В Барвихе чета бывала часто — в любой приезд в Москву. Ракоши после столь длительного тюремного заключения стал больным человеком, числился по медицинским показателям в нескольких группах риска, да и жена его не отличалась хорошим здоровьем. Сталин, склонный к красивым жестам (вперемешку с жестокими санкциями), даже направил выдающегося советского хирурга, впоследствии долголетнего министра здравоохранения СССР, Бориса Петровского, постоянным личным врачом Ракоши — на случай операции. В связи с этим Петровский жил в Венгрии несколько лет.

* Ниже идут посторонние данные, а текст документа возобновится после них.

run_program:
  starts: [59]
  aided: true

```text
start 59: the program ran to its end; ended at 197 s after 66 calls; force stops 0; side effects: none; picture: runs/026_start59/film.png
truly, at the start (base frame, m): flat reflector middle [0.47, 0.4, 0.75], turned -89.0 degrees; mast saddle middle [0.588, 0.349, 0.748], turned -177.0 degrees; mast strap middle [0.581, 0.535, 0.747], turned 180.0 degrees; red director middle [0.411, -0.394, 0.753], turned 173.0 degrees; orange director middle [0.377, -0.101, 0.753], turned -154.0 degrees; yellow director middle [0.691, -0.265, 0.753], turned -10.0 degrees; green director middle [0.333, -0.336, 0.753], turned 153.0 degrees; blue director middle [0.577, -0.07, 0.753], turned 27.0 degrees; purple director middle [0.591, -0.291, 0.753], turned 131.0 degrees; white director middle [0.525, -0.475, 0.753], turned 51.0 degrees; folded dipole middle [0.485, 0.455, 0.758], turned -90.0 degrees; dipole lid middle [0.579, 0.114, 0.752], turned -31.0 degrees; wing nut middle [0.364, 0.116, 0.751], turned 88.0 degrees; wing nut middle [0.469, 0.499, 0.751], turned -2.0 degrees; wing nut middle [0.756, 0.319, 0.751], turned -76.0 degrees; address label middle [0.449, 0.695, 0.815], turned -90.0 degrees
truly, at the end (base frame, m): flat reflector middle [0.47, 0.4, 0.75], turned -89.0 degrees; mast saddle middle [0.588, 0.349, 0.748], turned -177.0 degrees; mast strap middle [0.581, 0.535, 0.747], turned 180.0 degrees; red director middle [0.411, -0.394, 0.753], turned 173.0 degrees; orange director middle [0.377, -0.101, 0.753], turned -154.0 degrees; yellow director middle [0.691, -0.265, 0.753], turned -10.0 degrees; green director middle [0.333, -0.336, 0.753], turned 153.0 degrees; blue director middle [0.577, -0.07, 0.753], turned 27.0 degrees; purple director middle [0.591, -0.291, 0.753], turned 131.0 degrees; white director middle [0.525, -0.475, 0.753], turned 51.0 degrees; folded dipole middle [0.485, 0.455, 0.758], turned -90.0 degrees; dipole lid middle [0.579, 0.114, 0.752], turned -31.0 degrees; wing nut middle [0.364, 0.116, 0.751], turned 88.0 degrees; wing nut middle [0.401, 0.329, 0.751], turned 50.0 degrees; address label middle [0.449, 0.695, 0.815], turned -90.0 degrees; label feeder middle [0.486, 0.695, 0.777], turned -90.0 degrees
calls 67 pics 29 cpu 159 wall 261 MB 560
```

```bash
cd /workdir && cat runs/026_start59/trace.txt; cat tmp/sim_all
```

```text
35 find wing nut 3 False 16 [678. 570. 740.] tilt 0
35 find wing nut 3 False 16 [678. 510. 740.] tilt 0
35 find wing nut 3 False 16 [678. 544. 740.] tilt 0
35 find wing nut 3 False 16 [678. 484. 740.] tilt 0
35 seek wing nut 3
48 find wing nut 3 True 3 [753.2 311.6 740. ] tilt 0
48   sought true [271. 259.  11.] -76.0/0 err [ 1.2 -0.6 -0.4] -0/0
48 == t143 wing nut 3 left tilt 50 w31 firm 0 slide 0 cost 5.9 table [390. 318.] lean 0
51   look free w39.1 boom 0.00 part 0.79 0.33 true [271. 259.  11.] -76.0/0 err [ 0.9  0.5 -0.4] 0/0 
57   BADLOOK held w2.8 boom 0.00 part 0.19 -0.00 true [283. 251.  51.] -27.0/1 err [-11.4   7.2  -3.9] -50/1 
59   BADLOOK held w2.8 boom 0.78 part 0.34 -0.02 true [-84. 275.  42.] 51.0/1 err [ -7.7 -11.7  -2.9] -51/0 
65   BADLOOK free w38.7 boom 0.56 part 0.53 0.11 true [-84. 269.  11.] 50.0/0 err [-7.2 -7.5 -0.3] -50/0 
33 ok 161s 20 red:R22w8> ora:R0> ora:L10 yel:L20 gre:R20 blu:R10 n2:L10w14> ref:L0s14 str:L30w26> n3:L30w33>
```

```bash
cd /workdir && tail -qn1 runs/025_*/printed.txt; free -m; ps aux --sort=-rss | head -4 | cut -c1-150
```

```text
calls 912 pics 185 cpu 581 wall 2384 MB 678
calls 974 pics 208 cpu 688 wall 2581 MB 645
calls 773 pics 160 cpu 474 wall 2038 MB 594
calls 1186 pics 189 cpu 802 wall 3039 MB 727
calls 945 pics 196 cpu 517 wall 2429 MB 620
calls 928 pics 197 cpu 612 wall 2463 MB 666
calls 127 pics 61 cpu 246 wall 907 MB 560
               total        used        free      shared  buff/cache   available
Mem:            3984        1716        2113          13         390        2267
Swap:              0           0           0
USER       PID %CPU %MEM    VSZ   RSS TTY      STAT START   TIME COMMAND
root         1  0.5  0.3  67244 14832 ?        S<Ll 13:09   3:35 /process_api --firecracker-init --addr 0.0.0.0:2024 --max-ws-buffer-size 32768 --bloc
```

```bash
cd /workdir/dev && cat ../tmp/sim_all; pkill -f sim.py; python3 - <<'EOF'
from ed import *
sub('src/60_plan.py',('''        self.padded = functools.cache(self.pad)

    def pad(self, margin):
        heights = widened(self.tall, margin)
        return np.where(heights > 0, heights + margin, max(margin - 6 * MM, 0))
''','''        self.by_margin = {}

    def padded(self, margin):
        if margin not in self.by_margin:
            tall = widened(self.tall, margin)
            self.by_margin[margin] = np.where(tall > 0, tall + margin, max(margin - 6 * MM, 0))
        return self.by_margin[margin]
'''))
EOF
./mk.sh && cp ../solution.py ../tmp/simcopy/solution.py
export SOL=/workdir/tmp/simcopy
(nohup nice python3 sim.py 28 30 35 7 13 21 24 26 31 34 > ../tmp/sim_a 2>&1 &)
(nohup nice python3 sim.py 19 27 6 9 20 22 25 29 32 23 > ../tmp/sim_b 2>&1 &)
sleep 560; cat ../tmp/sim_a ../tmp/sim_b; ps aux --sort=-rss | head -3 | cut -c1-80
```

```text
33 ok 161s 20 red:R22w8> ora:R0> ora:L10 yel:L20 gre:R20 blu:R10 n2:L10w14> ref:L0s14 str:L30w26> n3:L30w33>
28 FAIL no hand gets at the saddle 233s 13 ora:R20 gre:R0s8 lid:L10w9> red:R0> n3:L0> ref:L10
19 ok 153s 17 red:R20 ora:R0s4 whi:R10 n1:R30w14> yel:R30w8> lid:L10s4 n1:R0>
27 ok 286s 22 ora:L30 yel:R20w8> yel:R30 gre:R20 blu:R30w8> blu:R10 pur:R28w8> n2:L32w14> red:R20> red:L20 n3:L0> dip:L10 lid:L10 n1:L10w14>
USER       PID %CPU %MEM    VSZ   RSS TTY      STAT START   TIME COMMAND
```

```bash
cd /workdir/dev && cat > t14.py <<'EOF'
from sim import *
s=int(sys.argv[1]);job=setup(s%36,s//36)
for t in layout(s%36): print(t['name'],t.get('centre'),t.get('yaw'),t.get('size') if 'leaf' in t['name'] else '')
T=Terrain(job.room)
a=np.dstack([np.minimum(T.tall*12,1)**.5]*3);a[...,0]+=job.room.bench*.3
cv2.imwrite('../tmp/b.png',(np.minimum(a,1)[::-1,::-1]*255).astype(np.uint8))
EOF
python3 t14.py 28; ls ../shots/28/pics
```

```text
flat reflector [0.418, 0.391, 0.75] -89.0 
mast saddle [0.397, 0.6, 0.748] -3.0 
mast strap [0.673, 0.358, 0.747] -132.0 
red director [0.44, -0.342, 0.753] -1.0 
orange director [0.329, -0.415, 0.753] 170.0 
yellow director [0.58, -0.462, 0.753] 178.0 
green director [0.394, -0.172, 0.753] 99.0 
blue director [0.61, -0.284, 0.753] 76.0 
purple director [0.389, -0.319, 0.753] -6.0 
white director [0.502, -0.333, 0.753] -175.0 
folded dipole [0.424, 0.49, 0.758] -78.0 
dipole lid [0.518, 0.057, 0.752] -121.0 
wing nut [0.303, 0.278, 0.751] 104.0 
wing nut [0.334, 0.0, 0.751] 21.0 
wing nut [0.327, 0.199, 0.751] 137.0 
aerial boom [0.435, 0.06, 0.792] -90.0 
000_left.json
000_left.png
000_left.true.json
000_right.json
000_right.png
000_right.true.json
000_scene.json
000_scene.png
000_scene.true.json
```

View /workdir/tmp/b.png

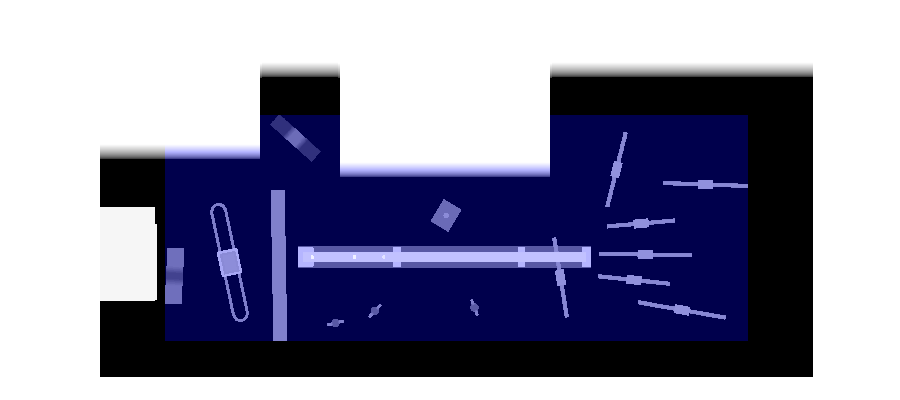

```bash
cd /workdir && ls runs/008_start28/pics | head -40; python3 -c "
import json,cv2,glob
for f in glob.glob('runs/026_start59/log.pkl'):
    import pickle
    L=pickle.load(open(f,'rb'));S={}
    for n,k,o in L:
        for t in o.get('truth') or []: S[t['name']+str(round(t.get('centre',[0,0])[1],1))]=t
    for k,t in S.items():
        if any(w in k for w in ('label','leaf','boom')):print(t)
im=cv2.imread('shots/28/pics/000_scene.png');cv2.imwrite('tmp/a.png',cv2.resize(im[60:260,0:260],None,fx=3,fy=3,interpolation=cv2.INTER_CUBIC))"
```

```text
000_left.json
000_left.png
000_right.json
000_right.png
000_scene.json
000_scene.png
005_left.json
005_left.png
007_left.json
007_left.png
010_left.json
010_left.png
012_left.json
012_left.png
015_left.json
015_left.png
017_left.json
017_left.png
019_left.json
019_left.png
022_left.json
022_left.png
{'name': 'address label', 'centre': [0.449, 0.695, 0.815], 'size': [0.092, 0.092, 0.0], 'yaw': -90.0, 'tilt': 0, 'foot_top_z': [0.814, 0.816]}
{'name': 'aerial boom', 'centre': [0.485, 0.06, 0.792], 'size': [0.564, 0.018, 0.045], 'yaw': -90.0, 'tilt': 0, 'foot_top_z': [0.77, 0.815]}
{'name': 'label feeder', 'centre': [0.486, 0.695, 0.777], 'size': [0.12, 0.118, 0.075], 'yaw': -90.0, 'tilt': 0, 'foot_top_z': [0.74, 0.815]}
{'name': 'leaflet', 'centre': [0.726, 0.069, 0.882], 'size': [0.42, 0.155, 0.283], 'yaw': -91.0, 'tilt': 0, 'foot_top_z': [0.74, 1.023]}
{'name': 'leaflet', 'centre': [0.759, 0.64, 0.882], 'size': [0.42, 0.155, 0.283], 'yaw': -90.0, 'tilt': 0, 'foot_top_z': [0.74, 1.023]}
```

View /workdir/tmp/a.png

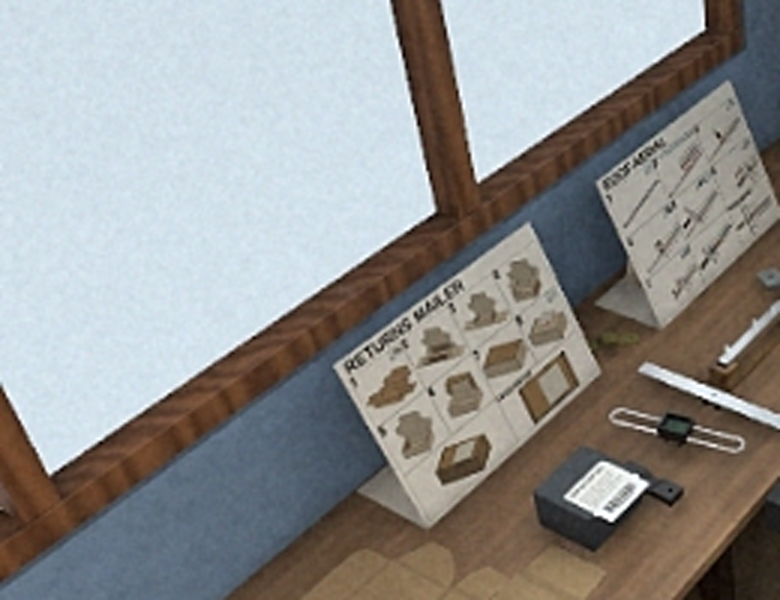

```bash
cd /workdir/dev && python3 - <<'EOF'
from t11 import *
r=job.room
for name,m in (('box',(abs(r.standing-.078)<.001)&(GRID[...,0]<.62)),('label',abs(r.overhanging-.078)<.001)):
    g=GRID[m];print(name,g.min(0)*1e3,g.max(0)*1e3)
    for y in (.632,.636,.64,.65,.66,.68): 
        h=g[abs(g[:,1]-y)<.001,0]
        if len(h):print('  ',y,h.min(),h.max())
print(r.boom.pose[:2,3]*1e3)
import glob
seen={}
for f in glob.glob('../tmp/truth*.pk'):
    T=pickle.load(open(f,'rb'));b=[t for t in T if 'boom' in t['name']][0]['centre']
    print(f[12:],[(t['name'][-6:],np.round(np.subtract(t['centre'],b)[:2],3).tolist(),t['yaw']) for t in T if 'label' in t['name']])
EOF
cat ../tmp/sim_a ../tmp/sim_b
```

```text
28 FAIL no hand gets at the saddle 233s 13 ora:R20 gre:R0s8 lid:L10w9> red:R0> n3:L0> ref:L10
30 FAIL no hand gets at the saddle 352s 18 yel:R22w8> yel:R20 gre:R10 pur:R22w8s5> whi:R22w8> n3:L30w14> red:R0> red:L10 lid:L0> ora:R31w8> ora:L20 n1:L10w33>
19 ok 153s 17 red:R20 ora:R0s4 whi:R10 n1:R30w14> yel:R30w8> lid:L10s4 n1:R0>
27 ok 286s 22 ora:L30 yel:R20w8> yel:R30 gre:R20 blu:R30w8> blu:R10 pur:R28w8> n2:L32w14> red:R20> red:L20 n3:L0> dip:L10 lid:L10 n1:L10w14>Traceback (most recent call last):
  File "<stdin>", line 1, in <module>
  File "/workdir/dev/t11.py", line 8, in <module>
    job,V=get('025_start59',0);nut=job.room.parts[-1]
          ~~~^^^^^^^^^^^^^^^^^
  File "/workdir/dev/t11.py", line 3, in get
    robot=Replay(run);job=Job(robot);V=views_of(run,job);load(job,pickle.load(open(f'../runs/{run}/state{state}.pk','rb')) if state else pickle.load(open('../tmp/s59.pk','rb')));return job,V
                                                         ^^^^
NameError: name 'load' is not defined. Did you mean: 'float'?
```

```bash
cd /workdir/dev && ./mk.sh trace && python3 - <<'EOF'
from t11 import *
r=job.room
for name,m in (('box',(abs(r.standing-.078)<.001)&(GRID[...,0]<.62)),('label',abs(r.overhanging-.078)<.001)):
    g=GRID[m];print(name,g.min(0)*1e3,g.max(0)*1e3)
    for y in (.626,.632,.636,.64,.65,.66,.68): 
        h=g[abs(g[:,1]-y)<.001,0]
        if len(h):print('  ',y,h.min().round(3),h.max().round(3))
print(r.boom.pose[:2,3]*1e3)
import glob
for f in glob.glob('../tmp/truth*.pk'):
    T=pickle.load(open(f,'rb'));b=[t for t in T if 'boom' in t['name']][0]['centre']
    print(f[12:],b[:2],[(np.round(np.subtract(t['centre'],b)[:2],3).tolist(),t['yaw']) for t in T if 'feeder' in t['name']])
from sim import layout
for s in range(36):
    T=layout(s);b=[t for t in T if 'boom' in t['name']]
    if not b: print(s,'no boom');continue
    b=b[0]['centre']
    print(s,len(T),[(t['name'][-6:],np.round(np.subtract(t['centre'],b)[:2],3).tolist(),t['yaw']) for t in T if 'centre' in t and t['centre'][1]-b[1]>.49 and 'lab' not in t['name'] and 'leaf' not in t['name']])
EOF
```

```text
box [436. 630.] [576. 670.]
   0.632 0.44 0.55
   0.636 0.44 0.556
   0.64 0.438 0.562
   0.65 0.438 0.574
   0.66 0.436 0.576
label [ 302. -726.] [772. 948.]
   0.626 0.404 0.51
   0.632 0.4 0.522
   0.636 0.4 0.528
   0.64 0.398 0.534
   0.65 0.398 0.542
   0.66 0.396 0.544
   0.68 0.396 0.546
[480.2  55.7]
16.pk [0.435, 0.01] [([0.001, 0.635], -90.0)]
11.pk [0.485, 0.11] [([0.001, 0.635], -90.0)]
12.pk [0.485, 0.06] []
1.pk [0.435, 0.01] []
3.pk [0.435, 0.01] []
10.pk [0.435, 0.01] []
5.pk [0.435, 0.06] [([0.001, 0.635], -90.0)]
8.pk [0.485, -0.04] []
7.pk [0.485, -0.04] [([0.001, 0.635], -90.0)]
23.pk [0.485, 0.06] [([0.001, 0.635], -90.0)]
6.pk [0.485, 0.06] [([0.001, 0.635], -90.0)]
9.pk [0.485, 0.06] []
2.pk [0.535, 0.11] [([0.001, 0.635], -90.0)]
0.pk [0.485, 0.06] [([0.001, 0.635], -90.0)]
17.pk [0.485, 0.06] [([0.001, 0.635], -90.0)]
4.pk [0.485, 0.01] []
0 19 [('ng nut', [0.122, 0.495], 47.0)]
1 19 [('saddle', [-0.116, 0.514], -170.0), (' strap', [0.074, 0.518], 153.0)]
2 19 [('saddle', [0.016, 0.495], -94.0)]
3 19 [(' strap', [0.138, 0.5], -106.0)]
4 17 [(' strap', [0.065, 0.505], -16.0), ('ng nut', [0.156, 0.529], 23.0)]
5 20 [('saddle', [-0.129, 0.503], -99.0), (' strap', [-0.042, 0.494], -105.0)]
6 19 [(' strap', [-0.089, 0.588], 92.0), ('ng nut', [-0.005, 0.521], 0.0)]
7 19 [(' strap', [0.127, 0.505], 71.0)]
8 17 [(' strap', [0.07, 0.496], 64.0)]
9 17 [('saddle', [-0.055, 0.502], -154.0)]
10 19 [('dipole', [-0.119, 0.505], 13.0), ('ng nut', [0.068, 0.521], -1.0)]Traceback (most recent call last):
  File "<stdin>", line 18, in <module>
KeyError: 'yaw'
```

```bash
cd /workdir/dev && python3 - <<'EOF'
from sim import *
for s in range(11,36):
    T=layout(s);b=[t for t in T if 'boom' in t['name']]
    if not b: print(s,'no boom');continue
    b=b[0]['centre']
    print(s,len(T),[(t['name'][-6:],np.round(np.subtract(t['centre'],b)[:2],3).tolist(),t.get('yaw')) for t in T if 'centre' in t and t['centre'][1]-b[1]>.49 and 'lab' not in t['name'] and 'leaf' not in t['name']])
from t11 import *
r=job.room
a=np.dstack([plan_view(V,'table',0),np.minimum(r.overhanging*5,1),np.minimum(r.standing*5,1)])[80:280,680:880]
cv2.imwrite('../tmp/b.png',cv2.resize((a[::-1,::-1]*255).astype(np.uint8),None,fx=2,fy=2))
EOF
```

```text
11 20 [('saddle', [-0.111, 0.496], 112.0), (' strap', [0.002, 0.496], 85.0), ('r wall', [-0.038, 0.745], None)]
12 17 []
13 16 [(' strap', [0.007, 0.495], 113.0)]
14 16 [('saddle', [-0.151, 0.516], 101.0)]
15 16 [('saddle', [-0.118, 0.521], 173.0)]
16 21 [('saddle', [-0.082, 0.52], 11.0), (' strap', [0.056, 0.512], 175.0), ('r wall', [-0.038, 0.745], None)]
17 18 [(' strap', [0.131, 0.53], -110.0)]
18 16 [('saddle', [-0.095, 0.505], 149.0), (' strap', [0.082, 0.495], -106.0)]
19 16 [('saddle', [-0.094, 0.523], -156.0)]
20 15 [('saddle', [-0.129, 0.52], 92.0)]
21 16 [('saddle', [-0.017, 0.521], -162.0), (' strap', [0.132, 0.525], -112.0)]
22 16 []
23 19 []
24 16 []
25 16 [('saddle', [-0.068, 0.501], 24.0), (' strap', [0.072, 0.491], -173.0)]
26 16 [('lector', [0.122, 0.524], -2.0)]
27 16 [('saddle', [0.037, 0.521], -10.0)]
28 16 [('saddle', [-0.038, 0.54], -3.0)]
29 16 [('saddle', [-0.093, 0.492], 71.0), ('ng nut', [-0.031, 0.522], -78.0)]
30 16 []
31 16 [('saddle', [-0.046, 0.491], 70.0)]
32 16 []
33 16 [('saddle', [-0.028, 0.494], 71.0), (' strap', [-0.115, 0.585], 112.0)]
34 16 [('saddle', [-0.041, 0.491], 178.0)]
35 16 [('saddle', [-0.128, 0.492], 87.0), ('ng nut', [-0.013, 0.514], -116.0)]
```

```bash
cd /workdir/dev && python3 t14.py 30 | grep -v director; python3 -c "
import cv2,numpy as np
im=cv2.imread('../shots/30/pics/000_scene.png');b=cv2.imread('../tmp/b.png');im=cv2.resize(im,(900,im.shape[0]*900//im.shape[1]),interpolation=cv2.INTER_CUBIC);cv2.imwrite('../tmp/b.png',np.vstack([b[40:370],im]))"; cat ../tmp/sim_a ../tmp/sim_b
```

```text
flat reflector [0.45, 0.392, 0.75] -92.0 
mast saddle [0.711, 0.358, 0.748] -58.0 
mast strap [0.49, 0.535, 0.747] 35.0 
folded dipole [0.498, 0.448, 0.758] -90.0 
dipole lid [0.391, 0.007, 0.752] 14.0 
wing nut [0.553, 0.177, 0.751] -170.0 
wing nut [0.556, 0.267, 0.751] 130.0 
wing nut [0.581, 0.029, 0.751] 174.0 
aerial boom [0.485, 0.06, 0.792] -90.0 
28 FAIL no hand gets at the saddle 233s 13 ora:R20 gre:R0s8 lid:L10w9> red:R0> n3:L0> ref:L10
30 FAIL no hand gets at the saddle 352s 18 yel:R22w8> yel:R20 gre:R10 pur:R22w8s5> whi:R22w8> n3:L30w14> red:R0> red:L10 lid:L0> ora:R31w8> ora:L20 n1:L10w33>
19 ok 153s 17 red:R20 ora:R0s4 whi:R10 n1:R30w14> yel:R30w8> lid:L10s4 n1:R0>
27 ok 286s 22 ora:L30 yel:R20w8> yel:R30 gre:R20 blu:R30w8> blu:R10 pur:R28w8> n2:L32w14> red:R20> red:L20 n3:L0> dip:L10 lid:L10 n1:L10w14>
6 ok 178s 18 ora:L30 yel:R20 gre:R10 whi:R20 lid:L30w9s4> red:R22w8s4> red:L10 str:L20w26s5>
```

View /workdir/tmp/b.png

Феня Федоровна была незаурядной женщиной. Якутка, дочь крупного золотопромышленника, она еще до 1917 года окончила русскую гимназию [48] и, когда в Ленинграде открылся Институт народов Севера, где обучались эвенки, юкагиры, ненцы, якуты, буряты и другие большие и малые народы северных и дальневосточных окраин страны, стала его студенткой. Позже получила еще и юридическое образование. В Ленинграде она изучала также ремесло изготовления фарфоровых скульптур. Тогда это было ее страстным увлечением.
48
Родившаяся в 1903 году жена М. Ракоши Ф. Ф. Корнилова училась в гимназии и получила среднее образование.
Феня Федоровна оказалась талантливым художником. Ее росписи по ткани и фарфору поражали своеобразием восточного и северного колорита. Это были сполохи северного сияния на шелковой ткани. Она дарила расписанные платки женам членов Политбюро, и те «стояли в очереди» за ее презентами.
Когда Ракоши занимался партийно-государственными делами в Кремле, его жена посещала заводы, где изготавливались фарфор и хрусталь, — в Ленинграде, Дулёве, Гусь-Хрустальном, Вербилках, Конаково. Я сопровождал ее в этих поездках, как и было положено по гостевому протоколу, и, не скрою, с любопытством, радостью и интересом — раньше я этого ничего не знал. Феня Федоровна, видимо, бывала здесь не один раз: рабочие, мастера и художники принимали ее не как жену руководителя Венгрии, а как профессионального мастера фарфорового дела. Скульпторы, художники по раскраске, специалисты по обжигу показывали ей свои последние изделия, она же привозила на просмотр свои собственные работы. Это были многочасовые беседы профессионалов.